To:NANOG Mailing List ; 
 
Hello everyone, 
 Trying to get my head around a certain unexpected behaviour. 
  I am running two site to site VPNs (wireguard now, OpenVPN earlier) between 
my home and a remote server over two different WAN links. Both WAN links are 
just consumer connections - one with public IP and one with CGNATed IP. 
The redundancy here is taken care of by the OSPF running via FRR on both ends. 
  The unexpected behaviour I get is that if I set OSPF cost to prefer say link1 
between home -> server and prefer link 2 between server -> home then 
connectivity completely breaks between the routed pools. The point to point IPs 
stay reachable (which is over expected links i.e symmetric via both ends). As 
long as both ends prefer link1 or link2, it works fine. At first, I thought it 
had to do something with NAT but still can't understand how. Since VPN tunnels 
have a keep-alive timer (for 10 seconds), the tunnel is always up. Any idea why 
asymmetric packets are being dropped here? 
This exact behaviour was in case of earlier OpenVPN + bird + iBGP and is still 
the same when I moved everything to Wireguard for VPN + FRR for routing + OSPF. 
Thanks. 

 -- 

 Anurag Bhatia
 anuragbhatia.com <http://anuragbhatia.com> 
 

Re: Issue with point to point VPNs behind NAT and asymmetric traffic

2019-06-12 Thread Ross Tajvar
My guess is something is doing stateful filtering. If you send a SYN down
one link and the SYN-ACK comes back a different link, the receiving
firewall will discard it as bogus. You should be able to test this by doing
pcaps to confirm the traffic is arriving (though I'm not familiar with
WireGuard so maybe not), and you should be able to disable this by setting
a rule or unchecking a box in your firewall.

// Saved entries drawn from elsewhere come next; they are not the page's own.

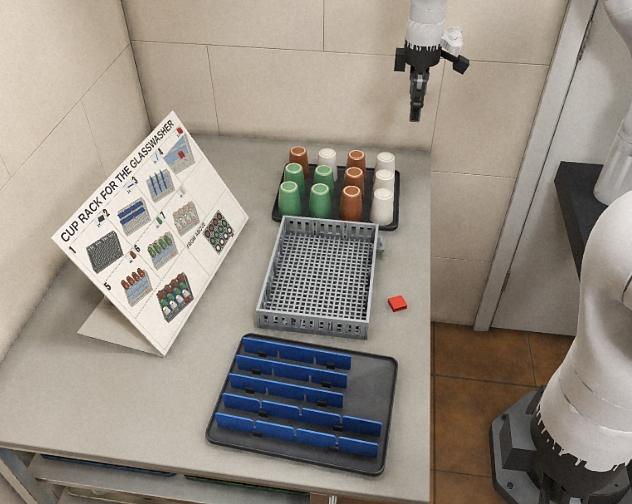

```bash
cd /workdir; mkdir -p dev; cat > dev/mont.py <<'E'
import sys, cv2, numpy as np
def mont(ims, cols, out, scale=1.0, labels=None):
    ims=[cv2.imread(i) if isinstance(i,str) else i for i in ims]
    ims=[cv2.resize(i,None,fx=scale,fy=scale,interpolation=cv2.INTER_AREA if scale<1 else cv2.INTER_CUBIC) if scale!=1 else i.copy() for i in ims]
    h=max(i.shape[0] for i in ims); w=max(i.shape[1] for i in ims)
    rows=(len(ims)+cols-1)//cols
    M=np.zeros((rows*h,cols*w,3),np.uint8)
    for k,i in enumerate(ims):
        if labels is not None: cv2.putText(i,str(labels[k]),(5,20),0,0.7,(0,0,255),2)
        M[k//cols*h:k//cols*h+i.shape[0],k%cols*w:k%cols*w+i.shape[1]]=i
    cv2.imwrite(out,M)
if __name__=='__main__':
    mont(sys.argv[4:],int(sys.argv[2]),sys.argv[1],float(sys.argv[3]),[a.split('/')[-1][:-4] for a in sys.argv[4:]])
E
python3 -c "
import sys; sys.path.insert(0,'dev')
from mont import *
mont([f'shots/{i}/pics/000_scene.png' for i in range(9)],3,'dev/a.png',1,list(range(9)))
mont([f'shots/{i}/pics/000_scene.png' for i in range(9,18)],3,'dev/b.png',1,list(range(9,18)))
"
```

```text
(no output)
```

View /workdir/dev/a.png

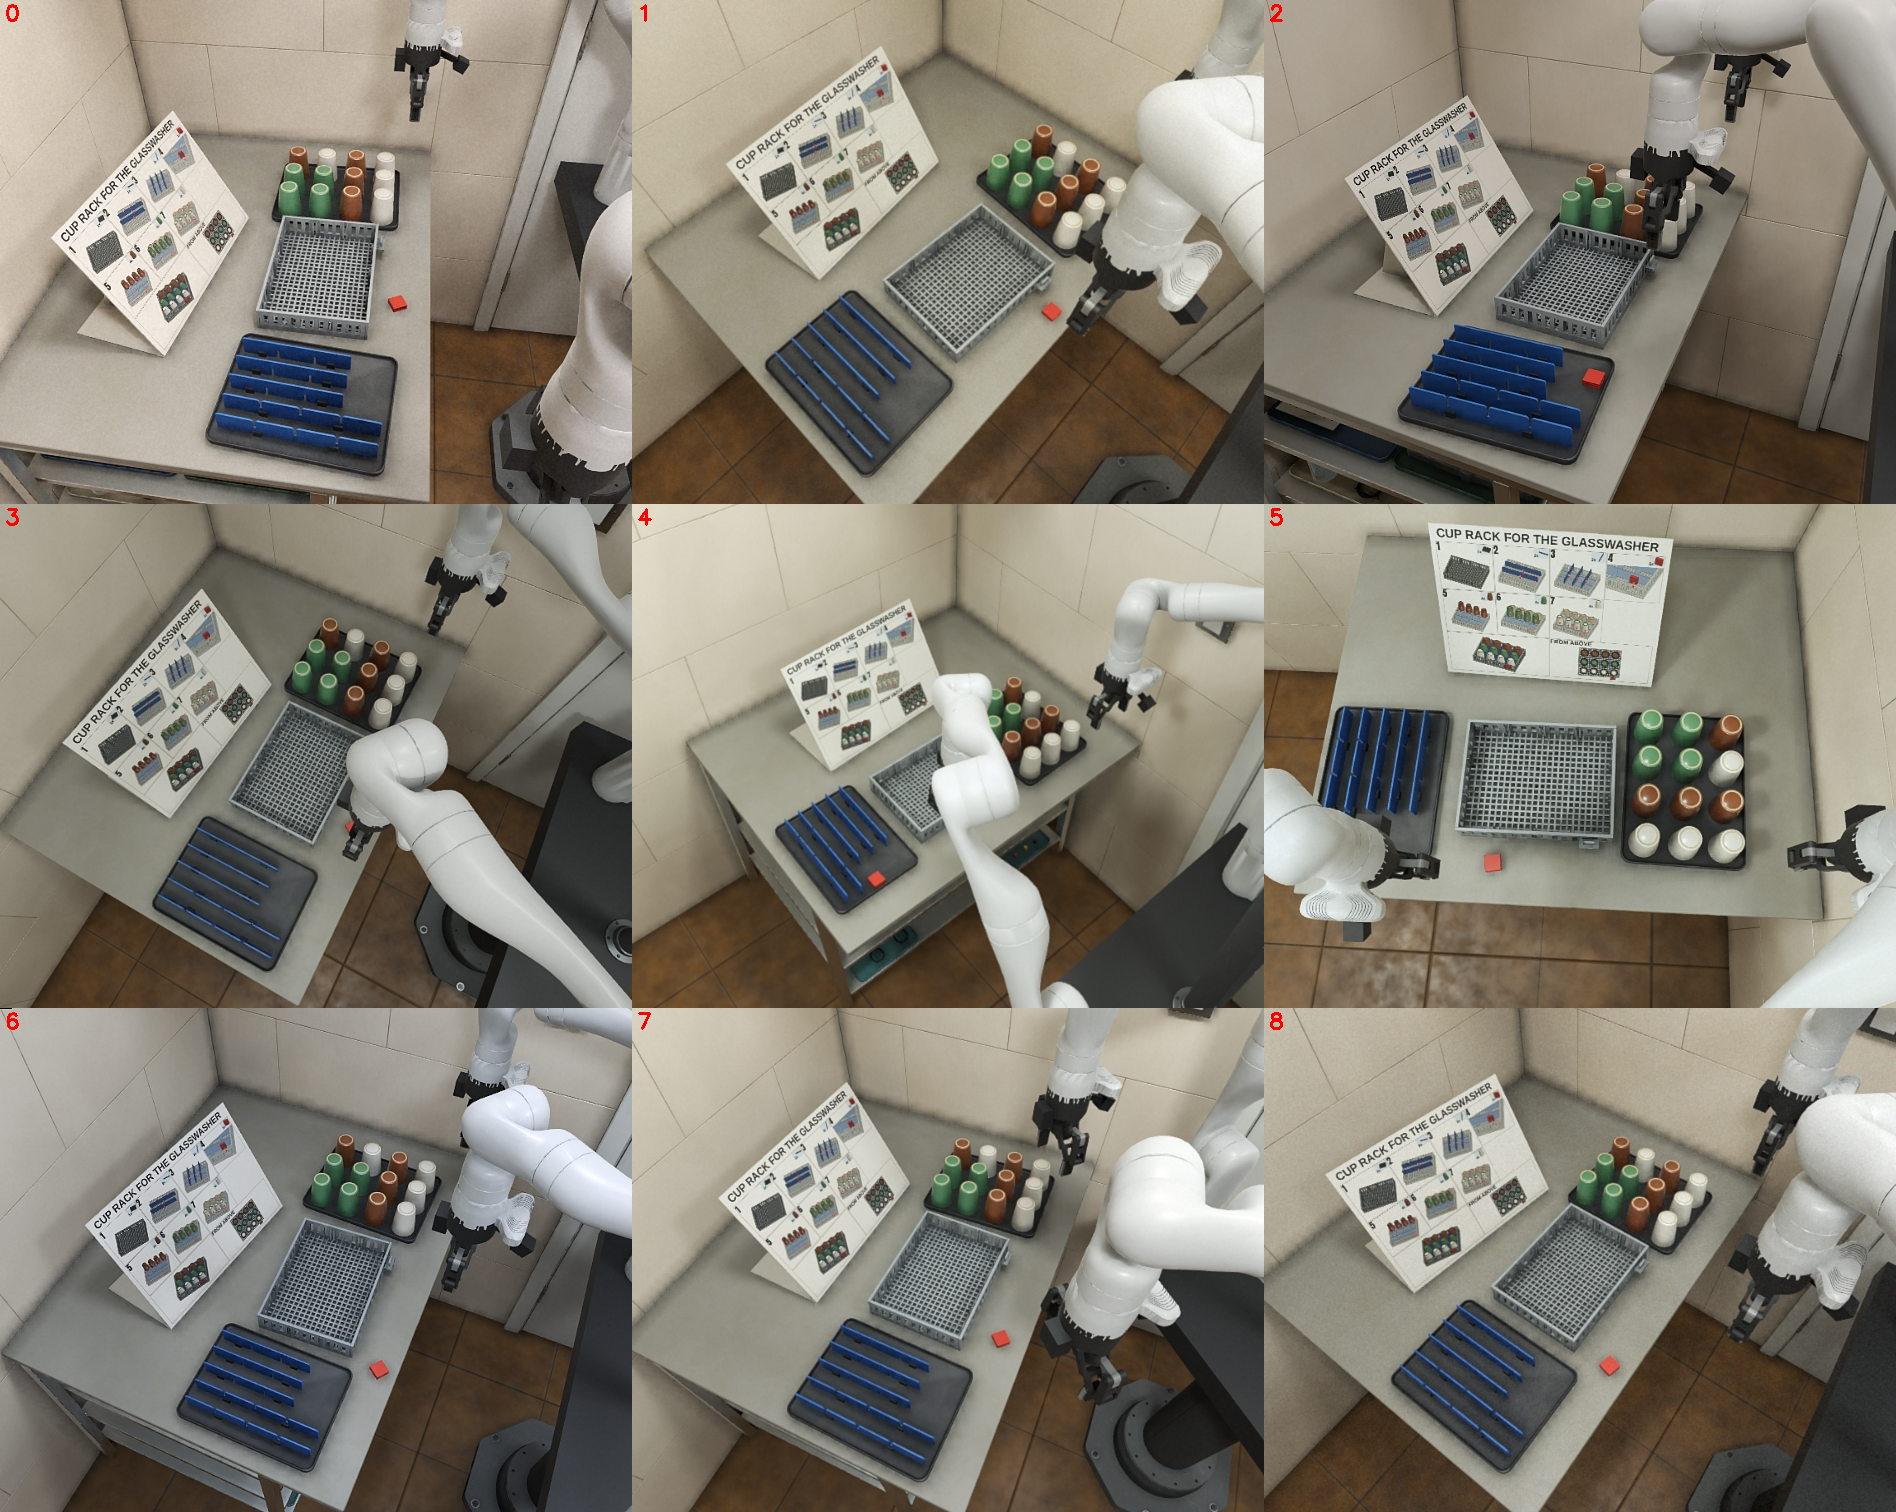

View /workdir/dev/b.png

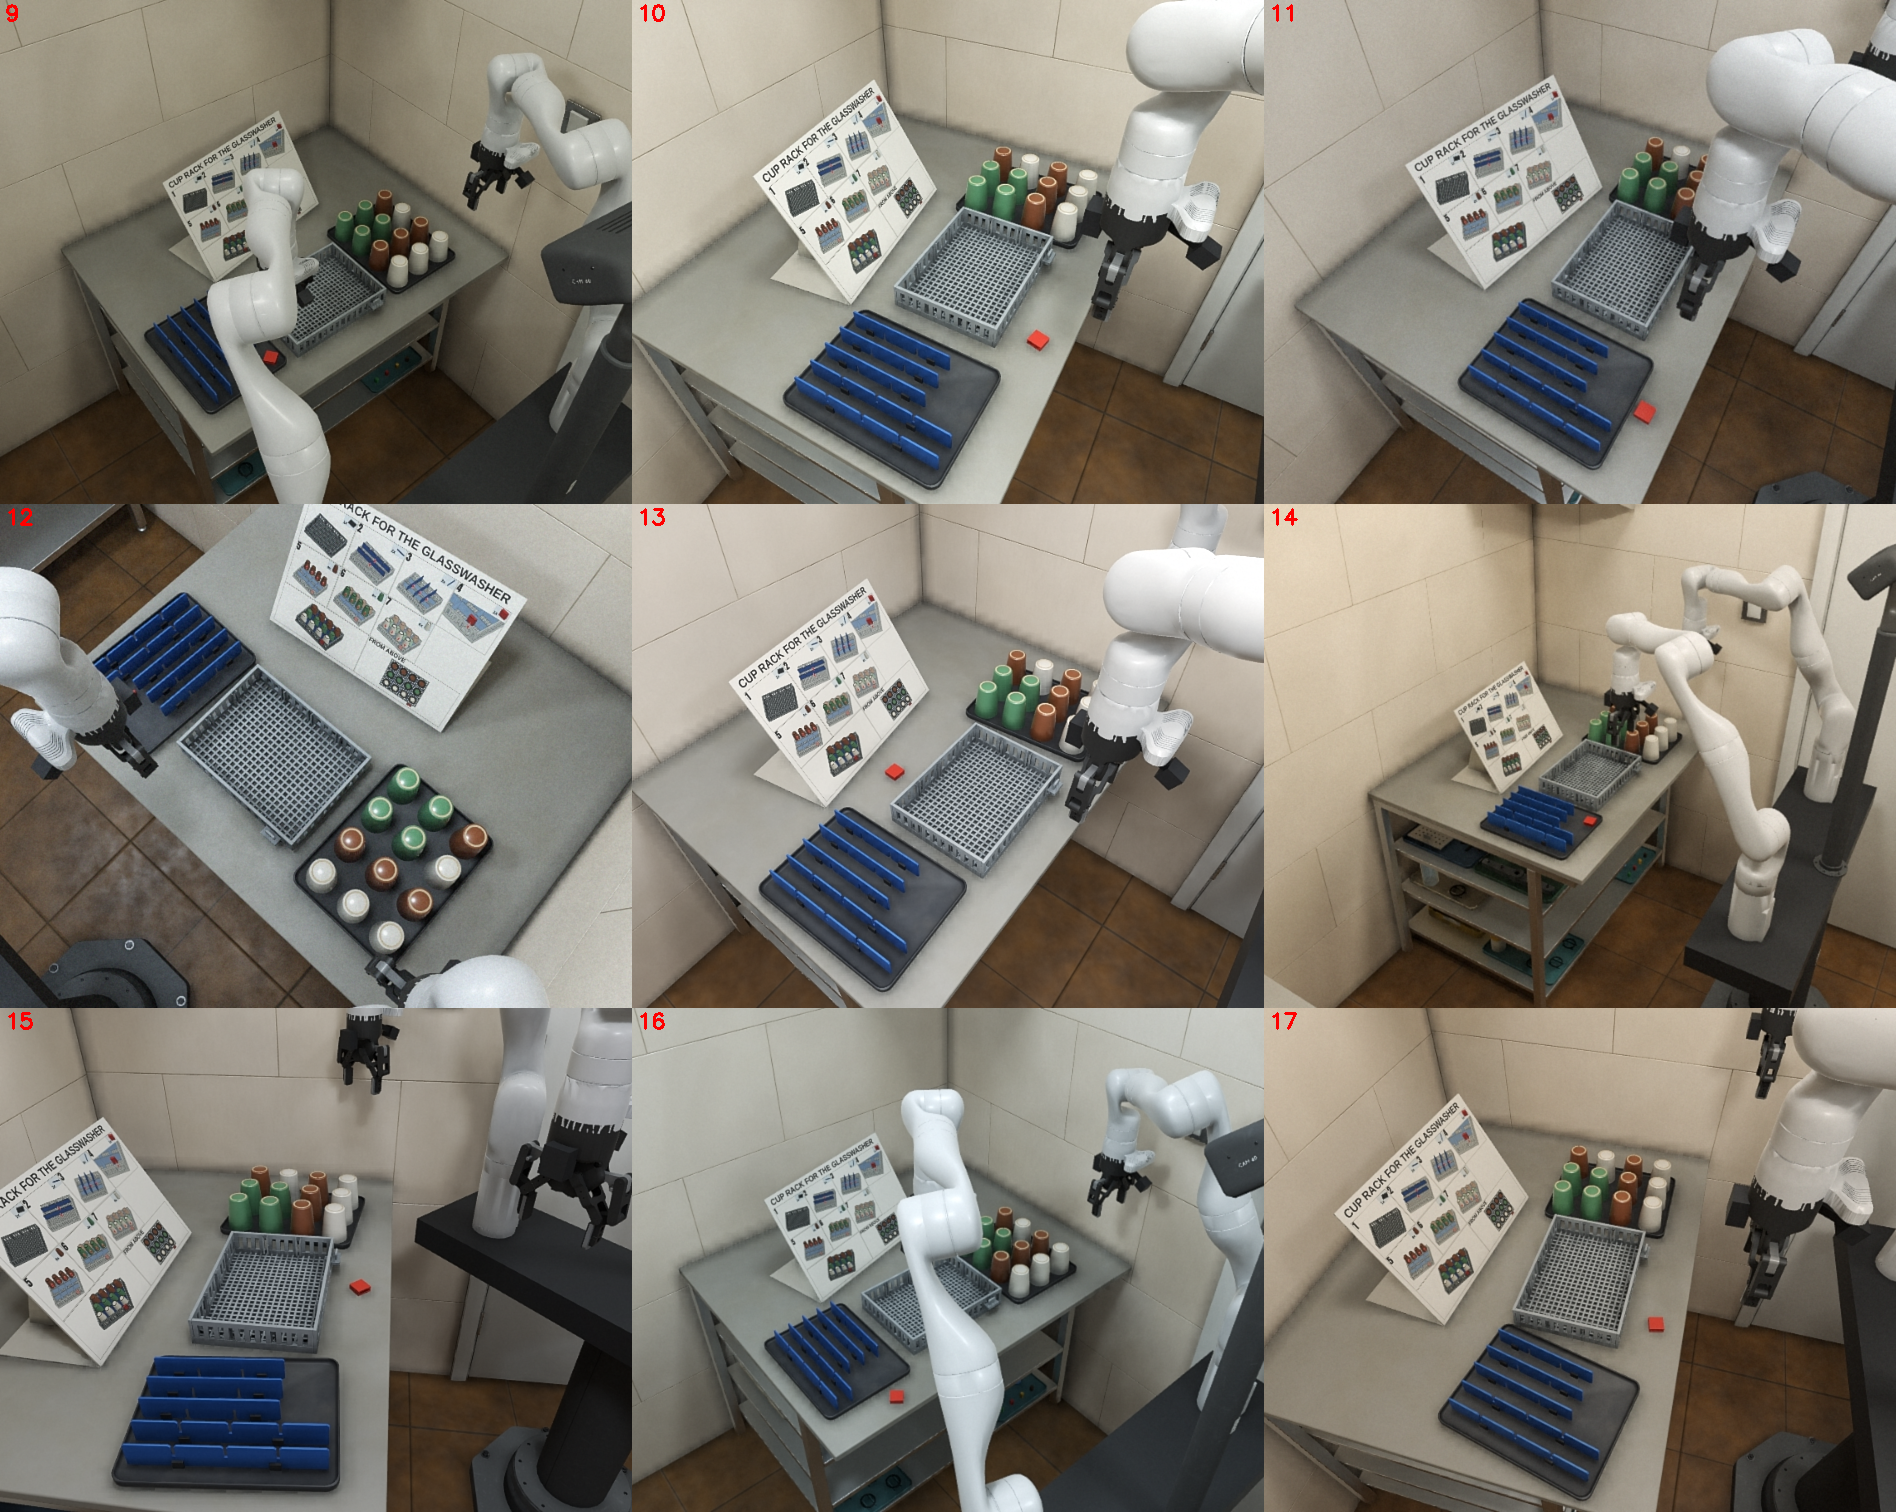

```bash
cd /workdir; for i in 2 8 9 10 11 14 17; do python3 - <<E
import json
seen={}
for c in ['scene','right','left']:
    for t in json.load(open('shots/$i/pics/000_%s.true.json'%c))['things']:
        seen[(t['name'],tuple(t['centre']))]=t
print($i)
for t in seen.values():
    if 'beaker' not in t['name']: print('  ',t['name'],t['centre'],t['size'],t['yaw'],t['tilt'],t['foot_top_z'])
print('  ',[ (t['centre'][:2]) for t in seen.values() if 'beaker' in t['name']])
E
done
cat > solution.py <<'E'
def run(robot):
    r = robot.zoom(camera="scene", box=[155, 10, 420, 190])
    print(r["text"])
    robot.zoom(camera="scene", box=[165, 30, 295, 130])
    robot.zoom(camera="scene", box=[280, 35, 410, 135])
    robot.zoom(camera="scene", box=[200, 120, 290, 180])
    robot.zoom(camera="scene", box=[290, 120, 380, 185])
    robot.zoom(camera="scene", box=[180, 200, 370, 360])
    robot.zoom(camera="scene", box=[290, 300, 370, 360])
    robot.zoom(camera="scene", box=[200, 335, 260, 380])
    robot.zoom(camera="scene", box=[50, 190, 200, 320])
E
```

On Wed, Jun 12, 2019, 5:47 PM Anurag Bhatia  wrote:

> Hello everyone,
>
> Trying to get my head around a certain unexpected behaviour.
>
>
> I am running two site to site VPNs (wireguard now, OpenVPN earlier)
> between my home and a remote server over two different WAN links. Both WAN
> links are just consumer connections - one with public IP and one with
> CGNATed IP.
> The redundancy here is taken care of by the OSPF running via FRR on both
> ends.
>
>
> The unexpected behaviour I get is that if I set OSPF cost to prefer say
> link1 between home -> server and prefer link 2 between server -> home then
> connectivity completely breaks between the routed pools. The point to point
> IPs stay reachable (which is over expected links i.e symmetric via both
> ends). As long as both ends prefer link1 or link2, it works fine. At first,
> I thought it had to do something with NAT but still can't understand how.
> Since VPN tunnels have a keep-alive timer (for 10 seconds), the tunnel is
> always up. Any idea why asymmetric packets are being dropped here?
> This exact behaviour was in case of earlier OpenVPN + bird + iBGP and is
> still the same when I moved everything to Wireguard for VPN + FRR for
> routing + OSPF.
>
>
>
>
> Thanks.
>
>
> --
>
>
> Anurag Bhatia
> anuragbhatia.com
>


Re: Issue with point to point VPNs behind NAT and asymmetric traffic

2019-06-12 Thread blakangel

Could it be as simple as a stateful firewall?

Anurag Bhatia wrote on 6/12/2019 14:44:


Hello everyone,

Trying to get my head around a certain unexpected behaviour.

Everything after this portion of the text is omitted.